Tumor model in nude mice was successfully established, and the tumorigenic rate was 100%. Uptake of food and drink of nude mice was normal, and the mental state was good. The tumor growth ratio of the experiment group-I was 2.267 ± 0.467, while the experiment group-II was 1.324 ± 0.367, which is significantly lower than the control group: 2.839 ± 0.583 (Fig. 7a). Weights of these mice were approximately 18–22 g (Additional file 2: Table S1). Uptake of food and drink of all Kunming mice was normal and the mental state was good without any death or loss of mobility after treatment with cinchonine for 14 d.

Comparing tumor tissues of nude mice from the three groups, in situ TUNEL assay shows that experimental groups have more nuclei being dyed than that of the control group, thereby revealing the ability of cinchonine to induce apoptosis of transplanted tumor cells in nude mice (Fig. 7b).

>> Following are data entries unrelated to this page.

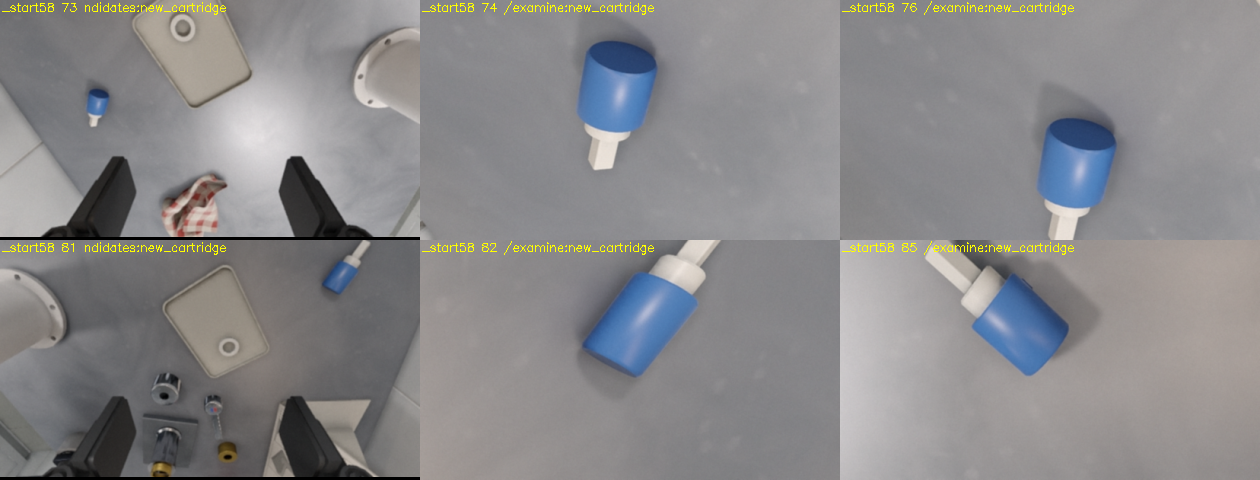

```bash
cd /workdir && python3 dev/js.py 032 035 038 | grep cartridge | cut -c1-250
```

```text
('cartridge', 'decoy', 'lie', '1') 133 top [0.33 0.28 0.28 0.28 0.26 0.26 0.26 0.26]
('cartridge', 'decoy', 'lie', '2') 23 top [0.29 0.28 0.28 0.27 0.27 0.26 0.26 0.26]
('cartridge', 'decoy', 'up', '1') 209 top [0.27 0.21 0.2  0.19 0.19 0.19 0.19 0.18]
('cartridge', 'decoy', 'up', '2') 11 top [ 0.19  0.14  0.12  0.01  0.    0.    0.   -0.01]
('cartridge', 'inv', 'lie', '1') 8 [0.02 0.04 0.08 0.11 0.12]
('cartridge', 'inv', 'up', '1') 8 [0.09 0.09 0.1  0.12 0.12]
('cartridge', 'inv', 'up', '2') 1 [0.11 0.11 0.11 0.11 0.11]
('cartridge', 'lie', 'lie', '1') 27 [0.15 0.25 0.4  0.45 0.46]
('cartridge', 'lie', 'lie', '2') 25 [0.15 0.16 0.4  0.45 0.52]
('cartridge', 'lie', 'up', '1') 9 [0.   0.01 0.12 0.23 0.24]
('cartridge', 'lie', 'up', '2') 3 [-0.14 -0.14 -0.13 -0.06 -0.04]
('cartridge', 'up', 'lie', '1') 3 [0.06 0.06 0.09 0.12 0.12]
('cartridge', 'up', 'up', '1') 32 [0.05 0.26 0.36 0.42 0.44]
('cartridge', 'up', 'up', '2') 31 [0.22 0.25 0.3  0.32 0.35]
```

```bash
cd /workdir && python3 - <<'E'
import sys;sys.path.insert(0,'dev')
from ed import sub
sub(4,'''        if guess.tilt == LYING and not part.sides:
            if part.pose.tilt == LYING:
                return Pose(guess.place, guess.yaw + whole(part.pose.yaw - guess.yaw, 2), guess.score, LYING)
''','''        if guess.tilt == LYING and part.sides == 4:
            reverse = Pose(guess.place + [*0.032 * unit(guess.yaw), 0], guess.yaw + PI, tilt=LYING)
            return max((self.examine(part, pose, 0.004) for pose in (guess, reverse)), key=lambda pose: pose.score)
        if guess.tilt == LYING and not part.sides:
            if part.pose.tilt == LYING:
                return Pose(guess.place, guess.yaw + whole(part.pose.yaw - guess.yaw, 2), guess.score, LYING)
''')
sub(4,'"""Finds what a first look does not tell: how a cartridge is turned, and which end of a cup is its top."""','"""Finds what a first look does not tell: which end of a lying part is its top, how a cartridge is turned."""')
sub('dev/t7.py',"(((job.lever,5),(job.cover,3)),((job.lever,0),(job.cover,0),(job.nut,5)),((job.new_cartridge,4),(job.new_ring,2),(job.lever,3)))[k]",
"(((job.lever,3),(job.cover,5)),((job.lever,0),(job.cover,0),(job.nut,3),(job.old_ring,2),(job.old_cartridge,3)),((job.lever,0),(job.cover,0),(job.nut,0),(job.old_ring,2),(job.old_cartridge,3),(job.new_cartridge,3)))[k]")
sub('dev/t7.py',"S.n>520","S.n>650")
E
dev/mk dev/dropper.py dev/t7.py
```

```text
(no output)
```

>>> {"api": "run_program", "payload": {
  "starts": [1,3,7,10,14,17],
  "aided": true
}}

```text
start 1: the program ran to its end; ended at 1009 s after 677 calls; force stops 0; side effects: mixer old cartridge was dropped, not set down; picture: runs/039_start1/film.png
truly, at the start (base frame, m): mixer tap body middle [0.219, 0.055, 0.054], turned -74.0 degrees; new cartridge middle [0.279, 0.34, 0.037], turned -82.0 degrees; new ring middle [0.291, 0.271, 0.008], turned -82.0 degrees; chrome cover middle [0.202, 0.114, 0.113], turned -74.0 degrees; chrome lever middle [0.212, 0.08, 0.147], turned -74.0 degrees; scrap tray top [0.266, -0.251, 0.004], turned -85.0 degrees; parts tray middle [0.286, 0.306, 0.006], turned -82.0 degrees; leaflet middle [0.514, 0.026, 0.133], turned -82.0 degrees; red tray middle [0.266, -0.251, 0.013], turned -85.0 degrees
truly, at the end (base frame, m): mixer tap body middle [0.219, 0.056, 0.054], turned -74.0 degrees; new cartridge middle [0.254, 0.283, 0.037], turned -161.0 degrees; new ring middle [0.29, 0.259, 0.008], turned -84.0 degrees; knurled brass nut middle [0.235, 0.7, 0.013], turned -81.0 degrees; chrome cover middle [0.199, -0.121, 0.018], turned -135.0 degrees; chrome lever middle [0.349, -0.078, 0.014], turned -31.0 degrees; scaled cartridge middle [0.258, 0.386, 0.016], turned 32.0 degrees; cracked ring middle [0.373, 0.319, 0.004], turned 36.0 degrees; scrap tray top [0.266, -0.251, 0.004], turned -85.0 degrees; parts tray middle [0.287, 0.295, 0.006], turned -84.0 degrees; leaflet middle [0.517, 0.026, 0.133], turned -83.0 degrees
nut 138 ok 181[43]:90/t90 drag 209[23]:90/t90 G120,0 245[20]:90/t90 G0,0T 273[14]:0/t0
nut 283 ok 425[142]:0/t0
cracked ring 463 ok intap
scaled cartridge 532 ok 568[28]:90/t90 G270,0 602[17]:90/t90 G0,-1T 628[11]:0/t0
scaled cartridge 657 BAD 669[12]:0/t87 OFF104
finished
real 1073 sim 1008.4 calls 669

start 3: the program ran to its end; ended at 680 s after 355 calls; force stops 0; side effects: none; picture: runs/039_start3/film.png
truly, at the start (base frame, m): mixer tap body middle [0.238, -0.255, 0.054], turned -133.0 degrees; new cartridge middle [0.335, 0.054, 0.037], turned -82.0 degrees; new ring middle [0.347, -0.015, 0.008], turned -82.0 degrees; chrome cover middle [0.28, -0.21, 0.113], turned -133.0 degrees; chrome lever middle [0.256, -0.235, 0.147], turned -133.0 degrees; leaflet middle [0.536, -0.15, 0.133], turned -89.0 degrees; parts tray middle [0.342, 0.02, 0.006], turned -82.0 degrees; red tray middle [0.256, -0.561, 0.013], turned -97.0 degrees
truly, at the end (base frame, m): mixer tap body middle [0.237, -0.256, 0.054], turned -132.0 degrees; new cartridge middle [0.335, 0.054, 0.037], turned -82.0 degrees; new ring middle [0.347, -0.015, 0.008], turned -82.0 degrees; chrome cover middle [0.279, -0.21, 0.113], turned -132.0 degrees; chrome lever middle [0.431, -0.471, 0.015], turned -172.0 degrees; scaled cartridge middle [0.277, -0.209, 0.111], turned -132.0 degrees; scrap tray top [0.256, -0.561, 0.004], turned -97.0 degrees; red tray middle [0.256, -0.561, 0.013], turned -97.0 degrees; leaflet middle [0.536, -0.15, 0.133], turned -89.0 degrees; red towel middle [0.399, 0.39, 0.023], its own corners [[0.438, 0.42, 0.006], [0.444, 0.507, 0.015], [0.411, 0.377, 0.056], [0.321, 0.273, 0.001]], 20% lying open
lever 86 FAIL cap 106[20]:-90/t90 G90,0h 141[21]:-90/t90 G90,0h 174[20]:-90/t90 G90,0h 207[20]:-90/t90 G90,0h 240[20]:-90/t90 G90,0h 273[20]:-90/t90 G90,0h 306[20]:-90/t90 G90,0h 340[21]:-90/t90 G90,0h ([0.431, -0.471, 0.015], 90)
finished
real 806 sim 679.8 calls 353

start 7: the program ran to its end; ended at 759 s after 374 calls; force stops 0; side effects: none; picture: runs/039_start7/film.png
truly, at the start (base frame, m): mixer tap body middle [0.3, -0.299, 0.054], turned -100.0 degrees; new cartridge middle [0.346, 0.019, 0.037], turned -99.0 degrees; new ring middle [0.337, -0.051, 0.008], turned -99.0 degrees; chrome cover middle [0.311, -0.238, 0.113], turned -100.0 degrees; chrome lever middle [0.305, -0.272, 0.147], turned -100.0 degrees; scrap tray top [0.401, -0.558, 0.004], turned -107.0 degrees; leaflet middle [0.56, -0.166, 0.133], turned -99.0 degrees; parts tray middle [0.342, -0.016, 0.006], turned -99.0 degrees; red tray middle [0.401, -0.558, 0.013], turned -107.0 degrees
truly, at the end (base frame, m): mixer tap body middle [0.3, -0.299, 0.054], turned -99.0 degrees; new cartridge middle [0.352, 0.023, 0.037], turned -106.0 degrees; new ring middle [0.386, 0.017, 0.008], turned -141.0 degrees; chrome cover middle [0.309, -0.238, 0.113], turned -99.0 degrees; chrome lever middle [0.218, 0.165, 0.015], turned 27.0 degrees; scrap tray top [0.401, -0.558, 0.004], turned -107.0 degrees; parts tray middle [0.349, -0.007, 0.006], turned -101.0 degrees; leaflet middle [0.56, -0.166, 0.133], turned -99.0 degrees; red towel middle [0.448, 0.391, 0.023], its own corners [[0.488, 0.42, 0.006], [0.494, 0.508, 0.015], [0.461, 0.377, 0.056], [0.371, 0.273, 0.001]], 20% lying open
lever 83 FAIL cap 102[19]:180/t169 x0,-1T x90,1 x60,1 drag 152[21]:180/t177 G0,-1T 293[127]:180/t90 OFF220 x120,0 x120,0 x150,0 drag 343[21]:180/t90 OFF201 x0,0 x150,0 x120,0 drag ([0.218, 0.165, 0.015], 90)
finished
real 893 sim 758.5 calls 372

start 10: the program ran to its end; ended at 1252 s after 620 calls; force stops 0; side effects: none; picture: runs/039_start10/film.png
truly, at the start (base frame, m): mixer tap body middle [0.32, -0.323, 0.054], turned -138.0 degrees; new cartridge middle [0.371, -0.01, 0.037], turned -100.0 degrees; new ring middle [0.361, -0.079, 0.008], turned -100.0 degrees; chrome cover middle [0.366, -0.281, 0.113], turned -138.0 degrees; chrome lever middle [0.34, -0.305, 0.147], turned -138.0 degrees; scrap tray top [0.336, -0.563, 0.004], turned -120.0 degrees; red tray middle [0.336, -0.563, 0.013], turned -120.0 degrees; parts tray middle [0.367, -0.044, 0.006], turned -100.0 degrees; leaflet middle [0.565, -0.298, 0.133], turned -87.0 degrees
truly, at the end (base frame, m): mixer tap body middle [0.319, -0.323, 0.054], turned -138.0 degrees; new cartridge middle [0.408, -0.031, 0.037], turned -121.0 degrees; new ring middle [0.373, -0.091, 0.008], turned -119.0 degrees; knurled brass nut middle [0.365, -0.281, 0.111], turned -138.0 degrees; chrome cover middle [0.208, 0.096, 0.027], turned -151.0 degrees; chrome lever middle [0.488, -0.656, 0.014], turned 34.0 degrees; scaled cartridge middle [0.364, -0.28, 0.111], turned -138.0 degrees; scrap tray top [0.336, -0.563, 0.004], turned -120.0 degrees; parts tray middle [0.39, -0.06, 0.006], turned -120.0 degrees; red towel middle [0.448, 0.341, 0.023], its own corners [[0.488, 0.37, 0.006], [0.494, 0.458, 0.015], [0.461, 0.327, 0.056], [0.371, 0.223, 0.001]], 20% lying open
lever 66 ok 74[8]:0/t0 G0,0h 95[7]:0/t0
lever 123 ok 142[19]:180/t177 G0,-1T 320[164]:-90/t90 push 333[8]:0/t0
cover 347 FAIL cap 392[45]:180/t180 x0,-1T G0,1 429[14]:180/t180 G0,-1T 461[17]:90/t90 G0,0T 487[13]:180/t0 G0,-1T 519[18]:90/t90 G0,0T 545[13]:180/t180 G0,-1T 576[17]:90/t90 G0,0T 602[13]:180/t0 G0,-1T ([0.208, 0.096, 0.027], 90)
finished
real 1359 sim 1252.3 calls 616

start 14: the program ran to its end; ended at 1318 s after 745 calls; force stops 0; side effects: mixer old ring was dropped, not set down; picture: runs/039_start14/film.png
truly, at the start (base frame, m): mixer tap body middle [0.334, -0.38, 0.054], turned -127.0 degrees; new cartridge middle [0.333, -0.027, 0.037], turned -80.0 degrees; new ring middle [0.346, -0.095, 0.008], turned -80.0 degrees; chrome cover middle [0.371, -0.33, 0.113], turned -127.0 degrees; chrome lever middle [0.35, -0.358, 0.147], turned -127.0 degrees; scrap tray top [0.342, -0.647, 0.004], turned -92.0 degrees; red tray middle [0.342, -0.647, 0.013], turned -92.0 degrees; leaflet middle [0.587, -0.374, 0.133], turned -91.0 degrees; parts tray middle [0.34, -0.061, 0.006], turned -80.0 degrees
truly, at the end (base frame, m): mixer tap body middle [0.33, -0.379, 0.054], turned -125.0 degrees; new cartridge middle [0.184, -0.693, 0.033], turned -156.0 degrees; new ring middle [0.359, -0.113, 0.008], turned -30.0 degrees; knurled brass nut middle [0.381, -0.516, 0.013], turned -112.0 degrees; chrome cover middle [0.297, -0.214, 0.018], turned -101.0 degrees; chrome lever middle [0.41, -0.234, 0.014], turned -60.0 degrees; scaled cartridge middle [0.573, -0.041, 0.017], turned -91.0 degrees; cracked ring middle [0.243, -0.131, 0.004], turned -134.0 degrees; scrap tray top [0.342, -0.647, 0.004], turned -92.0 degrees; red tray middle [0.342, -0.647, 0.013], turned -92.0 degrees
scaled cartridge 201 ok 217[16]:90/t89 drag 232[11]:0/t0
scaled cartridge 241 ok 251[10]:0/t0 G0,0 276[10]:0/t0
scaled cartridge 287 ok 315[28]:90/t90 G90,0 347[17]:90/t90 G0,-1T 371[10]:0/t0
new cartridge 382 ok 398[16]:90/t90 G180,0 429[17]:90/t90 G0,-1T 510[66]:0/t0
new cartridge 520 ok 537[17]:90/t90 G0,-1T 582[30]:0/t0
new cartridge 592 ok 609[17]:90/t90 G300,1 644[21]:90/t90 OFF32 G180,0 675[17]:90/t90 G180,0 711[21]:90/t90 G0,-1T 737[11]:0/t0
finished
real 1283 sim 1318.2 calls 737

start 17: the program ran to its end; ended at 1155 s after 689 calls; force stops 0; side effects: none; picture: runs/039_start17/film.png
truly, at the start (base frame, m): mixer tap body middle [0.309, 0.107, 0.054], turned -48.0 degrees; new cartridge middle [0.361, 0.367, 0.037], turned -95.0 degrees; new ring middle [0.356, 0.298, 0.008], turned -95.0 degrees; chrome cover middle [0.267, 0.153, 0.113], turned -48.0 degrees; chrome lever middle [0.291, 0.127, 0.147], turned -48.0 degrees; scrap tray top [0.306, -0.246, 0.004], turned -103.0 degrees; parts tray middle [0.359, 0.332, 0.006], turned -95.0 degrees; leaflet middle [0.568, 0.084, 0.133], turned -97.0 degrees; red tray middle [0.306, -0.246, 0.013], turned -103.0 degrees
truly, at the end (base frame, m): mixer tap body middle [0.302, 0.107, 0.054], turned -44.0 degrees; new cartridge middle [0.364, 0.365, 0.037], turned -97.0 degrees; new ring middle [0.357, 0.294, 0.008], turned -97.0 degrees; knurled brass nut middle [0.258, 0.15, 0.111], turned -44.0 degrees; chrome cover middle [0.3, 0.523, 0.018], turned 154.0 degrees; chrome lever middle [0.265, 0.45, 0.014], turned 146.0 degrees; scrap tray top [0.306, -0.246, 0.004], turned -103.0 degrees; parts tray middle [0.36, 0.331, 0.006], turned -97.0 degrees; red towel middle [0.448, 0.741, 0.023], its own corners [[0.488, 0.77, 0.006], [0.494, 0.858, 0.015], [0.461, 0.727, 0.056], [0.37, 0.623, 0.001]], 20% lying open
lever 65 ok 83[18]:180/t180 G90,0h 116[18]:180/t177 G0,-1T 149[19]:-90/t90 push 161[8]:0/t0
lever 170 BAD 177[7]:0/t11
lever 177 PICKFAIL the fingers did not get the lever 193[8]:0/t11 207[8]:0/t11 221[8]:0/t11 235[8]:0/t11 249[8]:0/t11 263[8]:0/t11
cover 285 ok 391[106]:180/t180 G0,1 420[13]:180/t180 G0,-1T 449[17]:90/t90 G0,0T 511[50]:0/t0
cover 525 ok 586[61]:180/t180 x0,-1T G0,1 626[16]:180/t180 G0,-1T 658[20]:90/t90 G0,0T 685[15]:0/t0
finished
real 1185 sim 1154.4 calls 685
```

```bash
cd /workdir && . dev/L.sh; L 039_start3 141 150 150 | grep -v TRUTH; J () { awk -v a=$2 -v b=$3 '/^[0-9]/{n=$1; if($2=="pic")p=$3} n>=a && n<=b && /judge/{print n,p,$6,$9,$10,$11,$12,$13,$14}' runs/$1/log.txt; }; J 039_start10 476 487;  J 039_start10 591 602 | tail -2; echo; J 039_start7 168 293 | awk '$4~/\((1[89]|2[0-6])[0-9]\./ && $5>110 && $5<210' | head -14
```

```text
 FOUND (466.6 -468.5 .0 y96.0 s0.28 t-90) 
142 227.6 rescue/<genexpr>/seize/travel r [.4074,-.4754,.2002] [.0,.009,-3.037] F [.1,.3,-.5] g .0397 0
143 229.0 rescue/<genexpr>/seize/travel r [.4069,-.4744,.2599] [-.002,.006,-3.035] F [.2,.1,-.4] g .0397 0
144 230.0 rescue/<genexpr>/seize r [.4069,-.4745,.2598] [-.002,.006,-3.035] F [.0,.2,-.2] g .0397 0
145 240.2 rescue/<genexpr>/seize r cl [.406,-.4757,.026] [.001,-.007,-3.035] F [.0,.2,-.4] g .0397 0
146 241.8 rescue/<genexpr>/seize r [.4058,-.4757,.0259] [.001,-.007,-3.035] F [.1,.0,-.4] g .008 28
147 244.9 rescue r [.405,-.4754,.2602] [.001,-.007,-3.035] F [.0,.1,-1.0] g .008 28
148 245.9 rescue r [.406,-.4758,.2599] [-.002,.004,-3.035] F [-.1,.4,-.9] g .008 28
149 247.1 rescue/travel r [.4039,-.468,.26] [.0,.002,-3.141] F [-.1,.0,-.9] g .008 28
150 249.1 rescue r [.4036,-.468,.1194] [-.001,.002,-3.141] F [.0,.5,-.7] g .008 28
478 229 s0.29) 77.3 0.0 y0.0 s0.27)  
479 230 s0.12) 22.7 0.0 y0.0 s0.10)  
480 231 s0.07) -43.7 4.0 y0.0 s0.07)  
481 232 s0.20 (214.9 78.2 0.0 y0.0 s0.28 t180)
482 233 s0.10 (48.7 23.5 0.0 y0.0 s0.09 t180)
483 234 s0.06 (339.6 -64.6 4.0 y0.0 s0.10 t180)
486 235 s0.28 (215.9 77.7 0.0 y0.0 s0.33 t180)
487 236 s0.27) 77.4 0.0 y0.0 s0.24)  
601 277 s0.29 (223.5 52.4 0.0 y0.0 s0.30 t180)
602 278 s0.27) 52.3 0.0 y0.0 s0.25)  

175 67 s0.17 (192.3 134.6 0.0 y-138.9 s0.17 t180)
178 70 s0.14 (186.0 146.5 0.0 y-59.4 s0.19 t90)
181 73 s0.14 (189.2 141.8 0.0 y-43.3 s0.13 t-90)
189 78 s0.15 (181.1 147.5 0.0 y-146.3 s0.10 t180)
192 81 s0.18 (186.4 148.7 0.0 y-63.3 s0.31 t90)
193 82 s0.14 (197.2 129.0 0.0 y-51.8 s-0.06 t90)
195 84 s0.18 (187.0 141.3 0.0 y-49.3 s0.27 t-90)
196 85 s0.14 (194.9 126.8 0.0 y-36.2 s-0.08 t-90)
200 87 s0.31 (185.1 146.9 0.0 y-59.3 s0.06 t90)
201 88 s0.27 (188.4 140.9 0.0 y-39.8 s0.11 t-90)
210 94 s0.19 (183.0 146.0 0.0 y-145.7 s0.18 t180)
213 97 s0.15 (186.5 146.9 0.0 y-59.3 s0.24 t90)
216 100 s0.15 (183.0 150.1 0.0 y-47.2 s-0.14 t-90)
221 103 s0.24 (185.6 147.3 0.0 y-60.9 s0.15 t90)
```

Results of our docking study suggest that cinchonine could effectively bind with TRAF6. To visualize such interaction in cells, a coumarin-derived fluorescent probe was conjugated specifically to the terminal olefin of cinchonine via synthesis (Fig. 8a). Immunofluorescence staining experiment using this modified cinchonine was performed. Modified cinchonine (green fluorescence) and TRAF6 (red fluorescence) were seen co-located in the cytoplasm of HeLa and A549 cells (Fig. 8b), thereby supporting the assessment that cinchonine could bind with TRAF6 in cells.